Juliano, 38 anos, revela que suas filmagens no projeto "Gênesis" foram uma oportunidade de reaproximação com o pai e de observação íntima da forma como ele trabalha. Um dos eixos do filme, diz, será a conversão de um fótografo "de situações de conflitos sociais, de guerra, de fome" em um incansável retratista de imagens da natureza.
— Houve um momento em que ele não conseguiu superar alguns dramas e tensões, e, para poder continuar, transformou sua maneira de fazer fotos.

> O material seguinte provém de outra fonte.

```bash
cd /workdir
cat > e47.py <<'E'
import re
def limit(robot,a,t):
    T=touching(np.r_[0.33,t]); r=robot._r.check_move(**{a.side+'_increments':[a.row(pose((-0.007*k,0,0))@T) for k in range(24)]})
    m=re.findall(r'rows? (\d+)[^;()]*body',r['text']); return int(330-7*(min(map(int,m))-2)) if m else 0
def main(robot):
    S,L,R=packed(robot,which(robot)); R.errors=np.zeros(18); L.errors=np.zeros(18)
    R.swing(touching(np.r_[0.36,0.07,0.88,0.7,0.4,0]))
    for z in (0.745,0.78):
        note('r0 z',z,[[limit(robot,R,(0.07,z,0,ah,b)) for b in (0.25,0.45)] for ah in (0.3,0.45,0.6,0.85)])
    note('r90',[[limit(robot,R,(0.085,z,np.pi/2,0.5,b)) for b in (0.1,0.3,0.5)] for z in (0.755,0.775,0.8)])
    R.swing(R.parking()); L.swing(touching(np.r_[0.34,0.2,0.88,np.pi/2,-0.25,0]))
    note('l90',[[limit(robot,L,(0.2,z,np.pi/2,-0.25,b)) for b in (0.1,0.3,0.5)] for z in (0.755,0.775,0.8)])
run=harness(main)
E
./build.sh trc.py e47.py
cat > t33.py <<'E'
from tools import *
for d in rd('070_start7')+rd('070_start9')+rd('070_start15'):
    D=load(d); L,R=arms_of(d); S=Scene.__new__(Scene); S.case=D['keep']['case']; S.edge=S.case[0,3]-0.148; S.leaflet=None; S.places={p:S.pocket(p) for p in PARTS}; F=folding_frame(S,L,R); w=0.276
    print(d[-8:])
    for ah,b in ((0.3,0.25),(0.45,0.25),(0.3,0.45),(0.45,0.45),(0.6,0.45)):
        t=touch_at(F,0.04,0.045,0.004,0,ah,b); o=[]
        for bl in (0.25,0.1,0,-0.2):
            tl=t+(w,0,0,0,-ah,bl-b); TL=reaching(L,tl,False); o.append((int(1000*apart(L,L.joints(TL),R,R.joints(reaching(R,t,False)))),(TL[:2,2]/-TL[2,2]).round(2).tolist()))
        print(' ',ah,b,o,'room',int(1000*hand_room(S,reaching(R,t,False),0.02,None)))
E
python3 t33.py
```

Isso nós vamos tentar contar também no filme. Ele saiu do Brasil em 1969, era um jovem otimista, positivo, acreditando que o mundo ia ser sempre melhor, e se tornou pessimista após o trabalho em Ruanda. Pegou uma carga muito negativa de morte, de sofrimento, de matança, e, como filho, quero saber por que escolheu este caminho. Quero saber por que ele se confrontou durante tanto tempo com situações difíceis.
Refletido na lente, Sebastião Salgado olha para si e para o passado e admite que ao final do trabalho de "Êxodos" viveu um período "muito difícil e complicado" por ter testemunhado e registrado "tanta violência e desespero".
— Eu acreditava que éramos uma espécie completamente programada, indo diretamente contra o muro — confessa.
A "salvação" de Salgado foi o Instituto Terra, um projeto ambiental de reflorestamento na Mata Atlântica, em Minas Gerais — que criou em 1999 junto com sua mulher, Lélia Wanick Salgado —, e a idealização do "Gênesis", para fotografar as áreas do globo não afetadas pela civilização.
— Eu virei novamente otimista. No Instituto Terra começamos a plantar uma floresta, vimos tudo começar a nascer de novo, e retornaram os pássaros, os insetos, os bichos. E começou a voltar vida para todo lado dentro da minha cabeça, veio a ideia de fotografar o "Gênesis", e fui para a vida, para o que tem de mais fabuloso no planeta.
Para Wim Wenders foi uma "enorme revelação" descobrir pelas fotografias de Sebastião Salgado que quase metade do planeta está em estado genuíno, descontaminado.
— E também foi uma alegria face a todo o nosso pessimismo de dizer que já fizemos muitos estragos e que já é tarde demais. Não se trata de uma contradição, ainda há muitas razões para o pessimismo, mas é revigorante ver que há tanta natureza que resta e comunidades não atingidas por nossas doenças — acrescenta.
O filme deverá estar finalizado na mesma época do lançamento do livro "Gênesis", numa luxuosa edição da Taschen, e da inauguração da exposição fotográfica itinerante até 2015, com première mundial em abril de 2013, no Museu de História Natural de Londres. No mês seguinte, as imagens serão exibidas no Rio, no Jardim Botânico. Em setembro, a mostra chega a São Paulo, no Sesc Belenzinho.
Além de reaproximar pai e filho, o projeto do filme serviu para incrementar a amizade entre Wim Wenders e Sebastião Salgado, o que influencia na apreensão da obra.
— É algo que se torna cada vez mais complexo, quando se conhece a pessoa. Quando se sabe do carinho que ele tem por tudo o que fotografa. E quando se conhece os sacrifícios em sua vida para poder fazê-lo. Tudo isso traz outras densidades. E nos tornamos mais amigos e nos demos conta de que somos dois grandes fanáticos por futebol — conclui sorrindo Wenders, que no início do ano que vem começará a filmar em Quebec, no Canadá, "Everything will be fine" ("Tudo vai ficar bem"), um longa-metragem de ficção em torno de um drama familiar.